CPT 10060 has a total RVU of 4.70, broken down as: Work RVU 2.00, Practice Expense RVU 2.50, and Malpractice RVU 0.20. RVUs (Relative Value Units) determine Medicare reimbursement rates.
The most common denial reason for CPT 10060 is "I&D procedure billed without documenting abscess or hematoma presence". 10060 (incision and drainage of abscess/cyst/hematoma, simple) requires documentation of: (1) abscess/hematoma confirmed, (2) incision performed, (3) drainage occurred, (4) wound care provided. Denied when documentation vague ('possible abscess') or when simple aspiration performed (different code 10160). Common causes include: Documentation states 'lesion drained' - not clear if abscess vs cyst vs simple fluid collection; Needle aspiration only performed - that's 10160, not 10060 (I&D requires incision). Appeal success rate is approximately 40-60%.

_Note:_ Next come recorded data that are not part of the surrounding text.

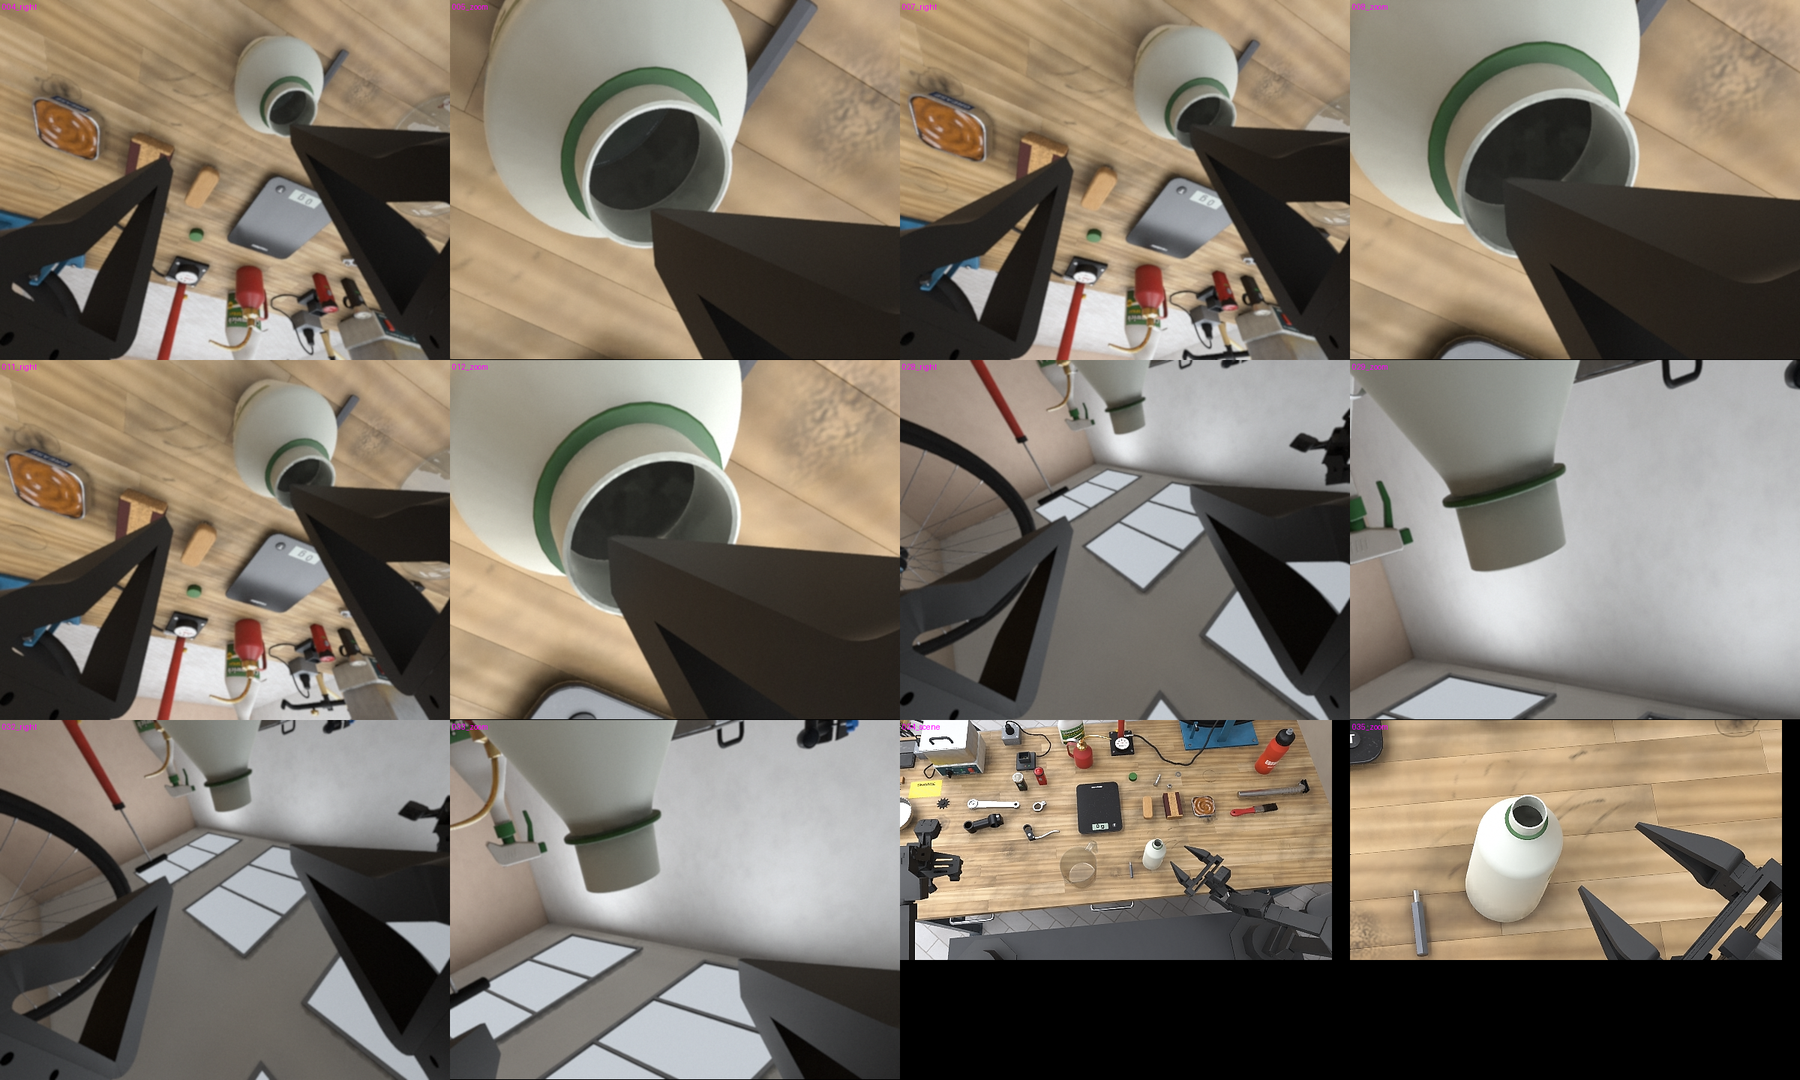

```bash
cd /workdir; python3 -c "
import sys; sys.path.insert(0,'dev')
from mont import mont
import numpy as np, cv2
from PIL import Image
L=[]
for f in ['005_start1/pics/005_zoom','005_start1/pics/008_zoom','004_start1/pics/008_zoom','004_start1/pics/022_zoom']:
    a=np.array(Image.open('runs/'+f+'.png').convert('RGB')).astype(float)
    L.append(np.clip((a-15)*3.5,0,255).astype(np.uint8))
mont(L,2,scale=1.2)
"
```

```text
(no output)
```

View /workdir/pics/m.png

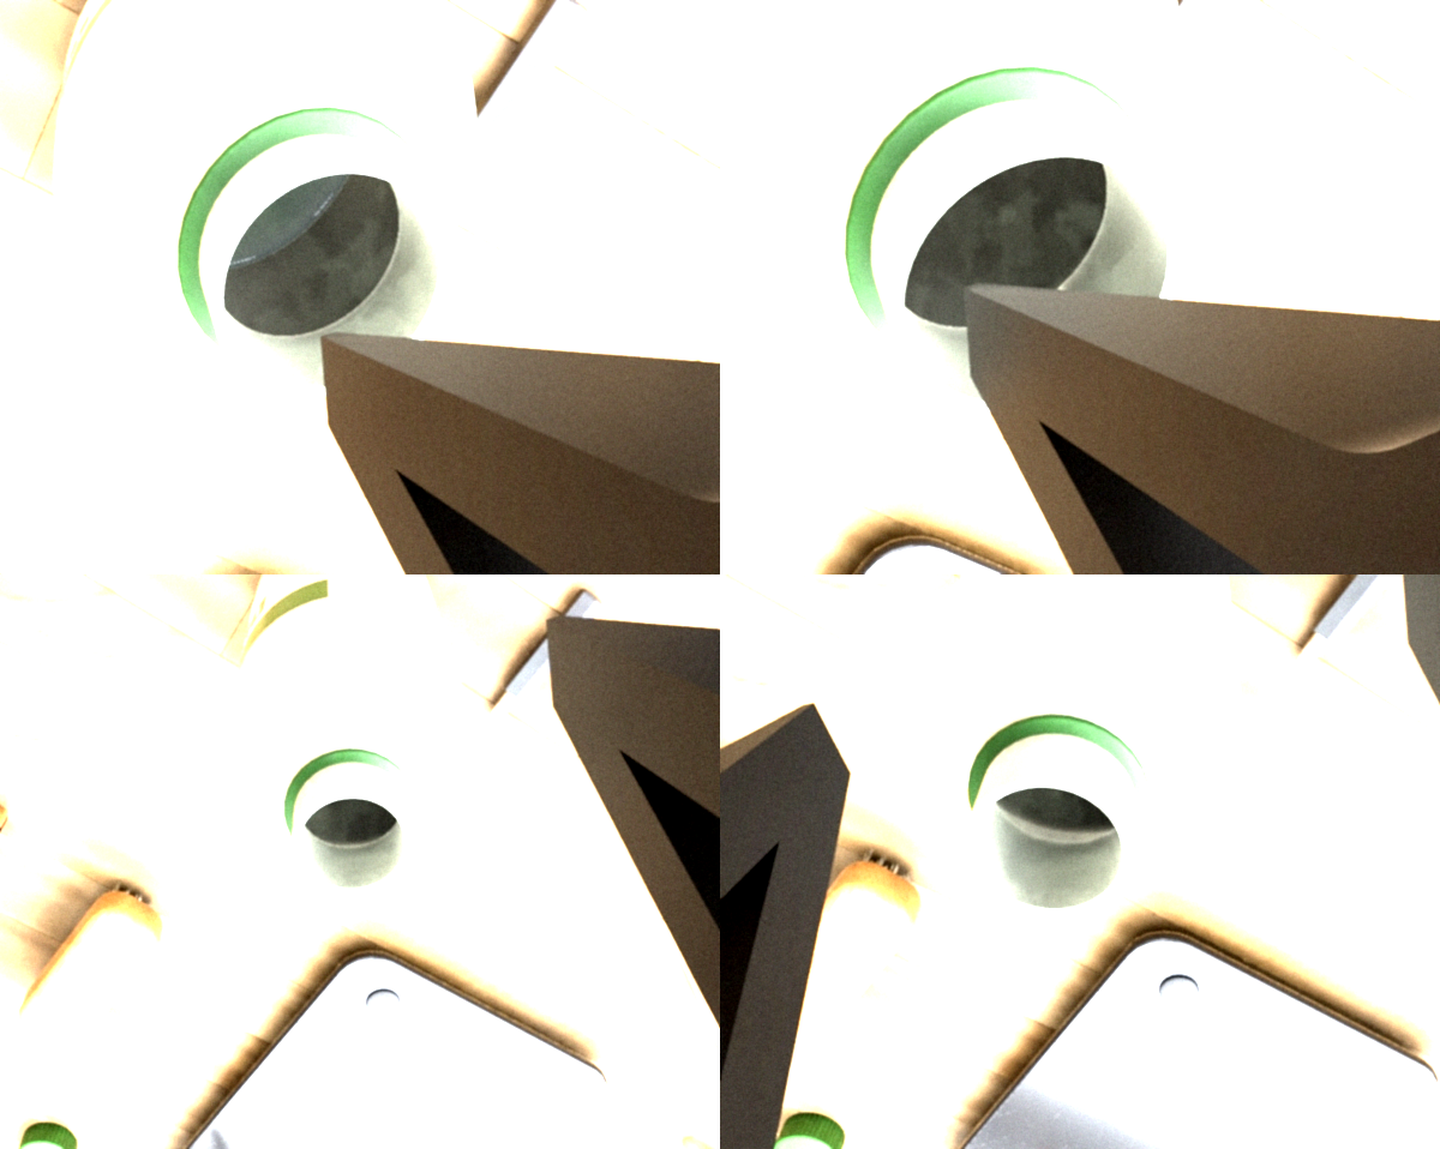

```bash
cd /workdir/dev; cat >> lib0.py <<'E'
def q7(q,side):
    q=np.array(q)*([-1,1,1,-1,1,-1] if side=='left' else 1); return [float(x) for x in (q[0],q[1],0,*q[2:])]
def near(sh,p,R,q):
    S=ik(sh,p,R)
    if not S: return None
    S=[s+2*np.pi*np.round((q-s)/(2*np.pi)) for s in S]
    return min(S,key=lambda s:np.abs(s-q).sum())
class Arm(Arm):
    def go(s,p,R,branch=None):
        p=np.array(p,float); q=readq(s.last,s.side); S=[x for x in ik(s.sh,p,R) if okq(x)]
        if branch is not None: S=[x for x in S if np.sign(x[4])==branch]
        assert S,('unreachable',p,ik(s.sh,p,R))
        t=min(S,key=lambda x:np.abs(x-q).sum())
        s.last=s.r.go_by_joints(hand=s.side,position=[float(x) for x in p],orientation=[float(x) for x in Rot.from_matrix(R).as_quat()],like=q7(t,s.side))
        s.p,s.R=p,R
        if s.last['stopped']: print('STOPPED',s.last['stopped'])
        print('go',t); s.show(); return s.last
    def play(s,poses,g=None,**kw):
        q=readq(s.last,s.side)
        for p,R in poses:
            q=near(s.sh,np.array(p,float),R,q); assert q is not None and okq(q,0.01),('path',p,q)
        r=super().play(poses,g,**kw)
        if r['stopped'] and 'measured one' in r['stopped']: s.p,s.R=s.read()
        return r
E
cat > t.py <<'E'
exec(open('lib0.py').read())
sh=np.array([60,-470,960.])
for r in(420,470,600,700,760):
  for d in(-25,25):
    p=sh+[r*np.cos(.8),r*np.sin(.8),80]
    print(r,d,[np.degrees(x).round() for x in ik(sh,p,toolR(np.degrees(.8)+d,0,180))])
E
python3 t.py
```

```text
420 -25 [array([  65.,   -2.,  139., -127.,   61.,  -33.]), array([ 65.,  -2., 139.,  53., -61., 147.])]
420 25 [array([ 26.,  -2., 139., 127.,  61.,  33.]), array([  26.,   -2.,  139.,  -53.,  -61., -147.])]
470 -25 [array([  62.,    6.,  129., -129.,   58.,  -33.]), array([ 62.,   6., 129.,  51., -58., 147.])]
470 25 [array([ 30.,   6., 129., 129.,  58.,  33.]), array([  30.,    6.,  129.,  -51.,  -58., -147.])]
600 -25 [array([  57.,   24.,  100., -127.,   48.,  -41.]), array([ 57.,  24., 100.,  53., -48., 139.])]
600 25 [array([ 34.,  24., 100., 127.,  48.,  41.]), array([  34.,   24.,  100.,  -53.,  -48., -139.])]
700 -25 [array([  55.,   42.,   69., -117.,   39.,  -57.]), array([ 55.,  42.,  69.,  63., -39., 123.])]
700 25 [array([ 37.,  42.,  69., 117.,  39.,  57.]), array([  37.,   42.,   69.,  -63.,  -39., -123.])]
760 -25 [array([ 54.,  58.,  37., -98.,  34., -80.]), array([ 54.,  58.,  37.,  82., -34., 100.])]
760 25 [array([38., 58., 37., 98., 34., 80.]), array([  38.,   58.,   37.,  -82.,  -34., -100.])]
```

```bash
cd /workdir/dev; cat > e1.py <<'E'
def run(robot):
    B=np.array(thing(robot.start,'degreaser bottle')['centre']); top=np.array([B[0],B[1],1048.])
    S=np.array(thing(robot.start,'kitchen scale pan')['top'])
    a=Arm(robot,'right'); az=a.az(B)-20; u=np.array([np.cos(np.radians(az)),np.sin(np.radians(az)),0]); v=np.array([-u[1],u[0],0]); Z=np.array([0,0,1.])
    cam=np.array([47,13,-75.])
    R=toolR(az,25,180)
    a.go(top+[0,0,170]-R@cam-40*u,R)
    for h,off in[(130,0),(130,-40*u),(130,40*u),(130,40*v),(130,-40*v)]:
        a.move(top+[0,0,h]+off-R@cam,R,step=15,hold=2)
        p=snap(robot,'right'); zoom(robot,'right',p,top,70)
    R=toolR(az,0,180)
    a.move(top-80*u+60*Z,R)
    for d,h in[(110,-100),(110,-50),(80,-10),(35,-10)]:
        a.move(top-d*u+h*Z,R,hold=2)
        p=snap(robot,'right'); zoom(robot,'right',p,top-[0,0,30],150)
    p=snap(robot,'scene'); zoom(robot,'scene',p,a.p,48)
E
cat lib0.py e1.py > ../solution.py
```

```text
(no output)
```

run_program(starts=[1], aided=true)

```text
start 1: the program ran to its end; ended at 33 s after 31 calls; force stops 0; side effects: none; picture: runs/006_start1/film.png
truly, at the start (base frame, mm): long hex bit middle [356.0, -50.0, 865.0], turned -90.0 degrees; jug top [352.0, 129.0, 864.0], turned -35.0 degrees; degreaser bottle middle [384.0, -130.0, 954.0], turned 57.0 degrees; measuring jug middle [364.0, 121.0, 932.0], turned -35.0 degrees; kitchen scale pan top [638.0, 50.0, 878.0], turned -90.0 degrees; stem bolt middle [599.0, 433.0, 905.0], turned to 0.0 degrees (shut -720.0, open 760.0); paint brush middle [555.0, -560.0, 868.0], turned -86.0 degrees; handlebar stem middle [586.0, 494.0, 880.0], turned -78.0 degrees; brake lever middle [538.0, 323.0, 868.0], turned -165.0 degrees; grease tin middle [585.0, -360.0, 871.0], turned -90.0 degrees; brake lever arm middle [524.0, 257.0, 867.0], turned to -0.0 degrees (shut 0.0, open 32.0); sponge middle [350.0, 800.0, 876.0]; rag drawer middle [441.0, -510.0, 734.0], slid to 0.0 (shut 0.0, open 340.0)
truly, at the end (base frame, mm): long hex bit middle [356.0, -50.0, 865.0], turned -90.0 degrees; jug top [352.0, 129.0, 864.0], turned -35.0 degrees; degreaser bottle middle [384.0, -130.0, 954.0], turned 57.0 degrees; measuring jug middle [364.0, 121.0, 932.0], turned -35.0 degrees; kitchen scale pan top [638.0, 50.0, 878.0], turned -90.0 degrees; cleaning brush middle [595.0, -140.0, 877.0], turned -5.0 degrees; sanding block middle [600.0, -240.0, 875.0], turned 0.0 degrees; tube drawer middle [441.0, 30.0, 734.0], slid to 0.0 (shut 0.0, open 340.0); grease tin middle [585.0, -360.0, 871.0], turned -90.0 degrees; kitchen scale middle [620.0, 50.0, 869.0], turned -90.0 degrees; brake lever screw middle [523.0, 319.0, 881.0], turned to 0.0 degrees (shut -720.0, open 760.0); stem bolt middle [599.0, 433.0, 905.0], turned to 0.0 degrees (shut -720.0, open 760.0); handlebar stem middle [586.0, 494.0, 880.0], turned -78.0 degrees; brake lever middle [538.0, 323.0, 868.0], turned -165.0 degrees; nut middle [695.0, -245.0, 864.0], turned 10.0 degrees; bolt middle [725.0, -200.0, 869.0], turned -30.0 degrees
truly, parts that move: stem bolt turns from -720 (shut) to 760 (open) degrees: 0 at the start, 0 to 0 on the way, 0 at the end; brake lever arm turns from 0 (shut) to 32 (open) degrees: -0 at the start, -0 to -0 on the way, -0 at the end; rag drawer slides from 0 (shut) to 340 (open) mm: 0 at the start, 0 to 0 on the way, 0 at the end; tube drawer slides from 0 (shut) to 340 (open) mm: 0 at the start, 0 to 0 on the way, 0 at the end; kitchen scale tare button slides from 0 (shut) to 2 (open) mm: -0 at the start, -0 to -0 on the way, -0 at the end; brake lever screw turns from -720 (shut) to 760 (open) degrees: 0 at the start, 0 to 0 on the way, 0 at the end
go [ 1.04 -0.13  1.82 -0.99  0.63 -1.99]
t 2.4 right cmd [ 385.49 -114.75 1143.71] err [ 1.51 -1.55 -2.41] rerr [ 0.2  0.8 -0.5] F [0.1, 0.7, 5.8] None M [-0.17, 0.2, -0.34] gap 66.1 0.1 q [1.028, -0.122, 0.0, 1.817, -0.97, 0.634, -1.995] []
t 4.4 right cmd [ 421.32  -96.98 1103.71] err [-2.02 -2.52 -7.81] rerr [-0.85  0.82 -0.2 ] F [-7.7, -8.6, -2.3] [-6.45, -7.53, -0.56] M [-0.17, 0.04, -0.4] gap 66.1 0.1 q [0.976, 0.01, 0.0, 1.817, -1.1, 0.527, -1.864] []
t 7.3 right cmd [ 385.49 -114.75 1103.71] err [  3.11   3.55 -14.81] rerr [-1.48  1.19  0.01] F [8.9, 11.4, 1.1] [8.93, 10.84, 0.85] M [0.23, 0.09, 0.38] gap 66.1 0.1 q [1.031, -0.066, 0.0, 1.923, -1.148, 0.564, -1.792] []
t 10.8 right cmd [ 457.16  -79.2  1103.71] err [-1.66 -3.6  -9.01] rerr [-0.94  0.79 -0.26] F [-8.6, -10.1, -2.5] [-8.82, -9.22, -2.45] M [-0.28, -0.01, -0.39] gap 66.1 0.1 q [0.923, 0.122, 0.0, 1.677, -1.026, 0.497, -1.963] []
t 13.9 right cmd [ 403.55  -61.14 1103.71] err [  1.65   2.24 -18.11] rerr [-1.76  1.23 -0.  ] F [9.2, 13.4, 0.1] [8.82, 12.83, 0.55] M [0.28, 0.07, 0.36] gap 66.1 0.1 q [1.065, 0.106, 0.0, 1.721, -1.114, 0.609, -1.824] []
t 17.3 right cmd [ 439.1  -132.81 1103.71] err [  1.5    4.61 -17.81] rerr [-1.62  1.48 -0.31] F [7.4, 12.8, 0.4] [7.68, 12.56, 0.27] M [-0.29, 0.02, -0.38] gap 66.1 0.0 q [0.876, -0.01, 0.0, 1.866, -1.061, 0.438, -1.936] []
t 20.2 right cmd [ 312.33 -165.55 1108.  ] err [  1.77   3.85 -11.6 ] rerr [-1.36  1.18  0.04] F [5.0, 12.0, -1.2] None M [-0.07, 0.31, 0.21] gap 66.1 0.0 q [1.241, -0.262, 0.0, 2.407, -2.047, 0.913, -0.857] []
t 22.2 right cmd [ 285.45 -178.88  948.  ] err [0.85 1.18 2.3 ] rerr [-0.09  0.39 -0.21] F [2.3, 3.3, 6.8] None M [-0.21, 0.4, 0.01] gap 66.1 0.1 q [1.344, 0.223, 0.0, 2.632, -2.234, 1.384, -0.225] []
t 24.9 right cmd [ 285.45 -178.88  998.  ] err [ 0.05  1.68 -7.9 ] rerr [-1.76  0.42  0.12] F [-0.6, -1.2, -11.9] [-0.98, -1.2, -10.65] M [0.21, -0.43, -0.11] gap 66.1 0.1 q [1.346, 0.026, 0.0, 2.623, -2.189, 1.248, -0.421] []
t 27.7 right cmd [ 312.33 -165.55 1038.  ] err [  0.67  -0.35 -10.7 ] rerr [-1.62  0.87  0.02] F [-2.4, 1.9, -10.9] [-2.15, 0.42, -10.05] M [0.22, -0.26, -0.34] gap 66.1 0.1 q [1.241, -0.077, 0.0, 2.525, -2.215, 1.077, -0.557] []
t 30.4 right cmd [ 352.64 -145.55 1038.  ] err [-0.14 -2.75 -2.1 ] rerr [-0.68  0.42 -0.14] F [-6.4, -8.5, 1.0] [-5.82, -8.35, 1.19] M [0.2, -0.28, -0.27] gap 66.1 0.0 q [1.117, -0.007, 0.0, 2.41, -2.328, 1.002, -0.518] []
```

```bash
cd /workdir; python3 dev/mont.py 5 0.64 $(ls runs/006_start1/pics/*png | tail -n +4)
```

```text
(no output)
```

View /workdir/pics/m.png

Key documentation requirements for CPT 10060 include: Location and size of abscess; Method of drainage; Amount of purulent material; Wound care instructions. Missing or incomplete documentation is a leading cause of claim denials for this code.
Bundling considerations for CPT 10060: Includes incision and drainage. Includes local anesthesia Use an NCCI bundling checker to verify specific code combinations before billing.
Common modifiers for CPT 10060 include: 51 (Multiple procedures performed same session), 59 (Distinct procedural service if performed separately), LT (Left side procedure). Modifiers indicate special circumstances and can affect reimbursement or prevent claim denials.
The typical time requirement for CPT 10060 is 10-20 minutes typical procedure time. Time-based codes require documentation of the actual time spent providing the service.